Il n’a que 17 ans, et n’est donc pas encore en âge de voter, mais il est la figure de la campagne de désobéissance civile menée par les étudiants hongkongais depuis le 22 septembre contre la décision de Pékin de limiter la portée du suffrage universel.

Parmi les leaders de la «révolution des parapluies» -ainsi appelée du fait de l’utilisation de parapluies par les manifestants pour se protéger des gaz lacrymogènes- Joshua Wong, qui arbore immanquablement t-shirt, short et lunettes aux grosses montures noires sur un visage encore juvénile, est l'un des plus entendus, réputé pour ses discours exaltés et son goût pour la confrontation.

Des manifestants prodémocratie, le 1er octobre 2014 à Hong Kong - Annabel Symington AFP

 

Pas un coup d’essai

Il a d’ailleurs été arrêté, dans la nuit de vendredi à samedi, et placé une quarantaine d’heures en détention pour avoir pris d’assaut et occupé, avec une cinquantaine d’autres manifestants, le siège du gouvernement. Ce coup de force lui a également valu de la part des médias proches du pouvoir chinois d’être présenté comme un pantin des Américains.

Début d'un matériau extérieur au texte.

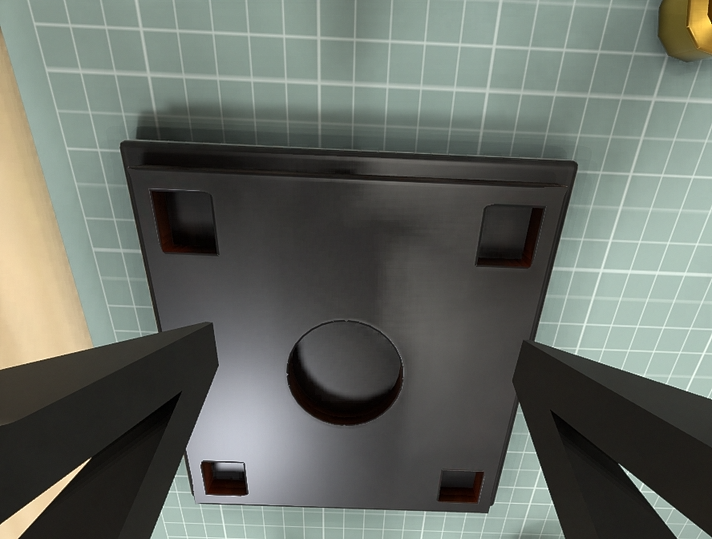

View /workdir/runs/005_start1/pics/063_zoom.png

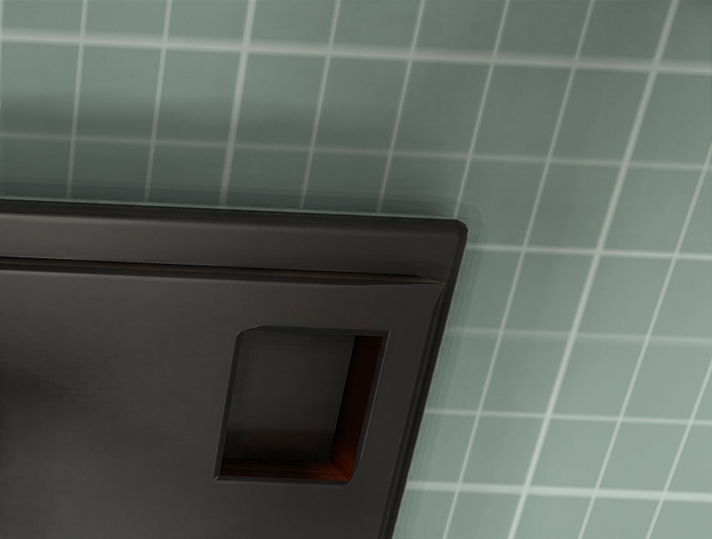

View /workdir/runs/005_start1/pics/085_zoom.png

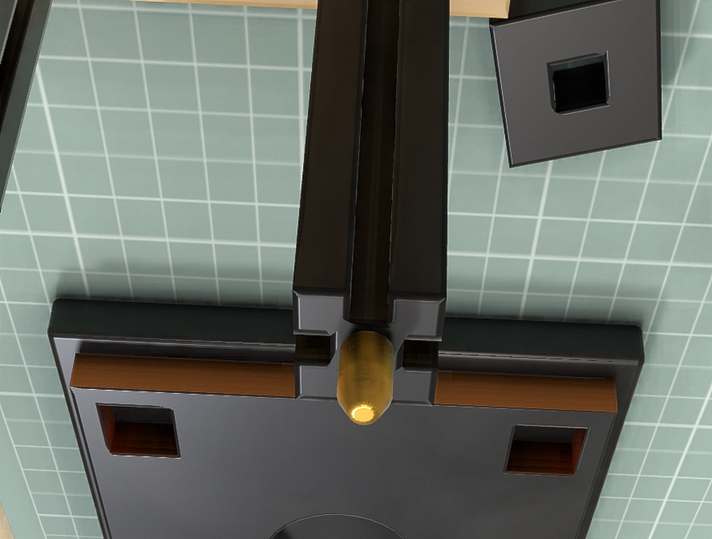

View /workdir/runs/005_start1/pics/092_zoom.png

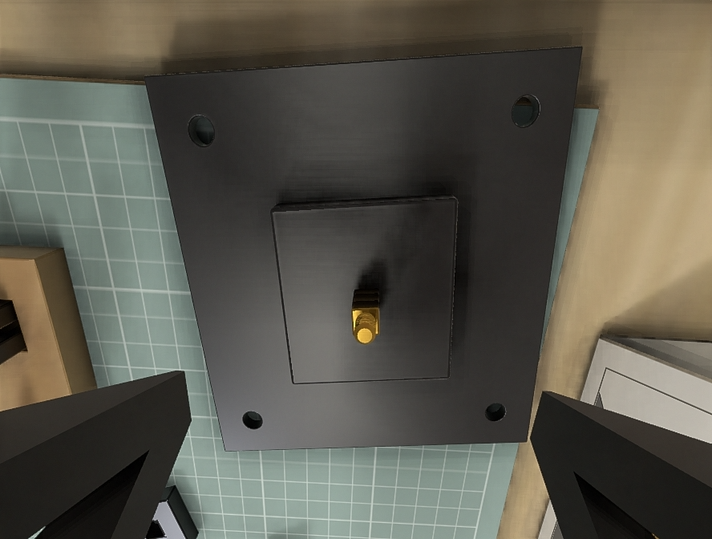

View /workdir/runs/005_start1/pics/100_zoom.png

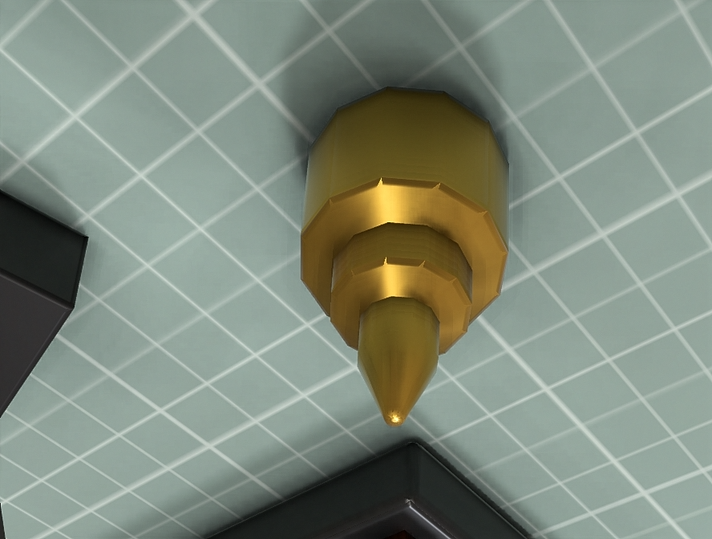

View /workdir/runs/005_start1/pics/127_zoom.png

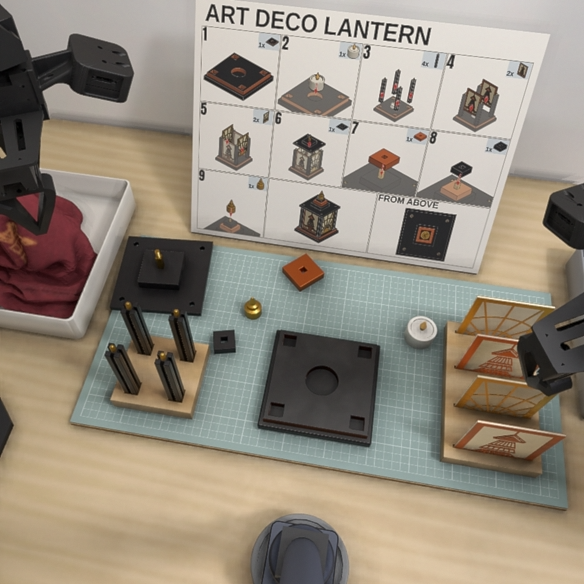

Car, malgré son jeune âge, ce lycéen filiforme «passionné mais mesuré», selon son avocat, Michael Vidler, n’en est pas à sa première mobilisation contre Pékin, qui le juge «extrémiste». En mai, il a raconté à HK Magazine qu’il avait participé à sa première manifestation en 2010, pour protester contre la proposition de relier Hong Kong à la Chine via une voie ferroviaire à grande vitesse.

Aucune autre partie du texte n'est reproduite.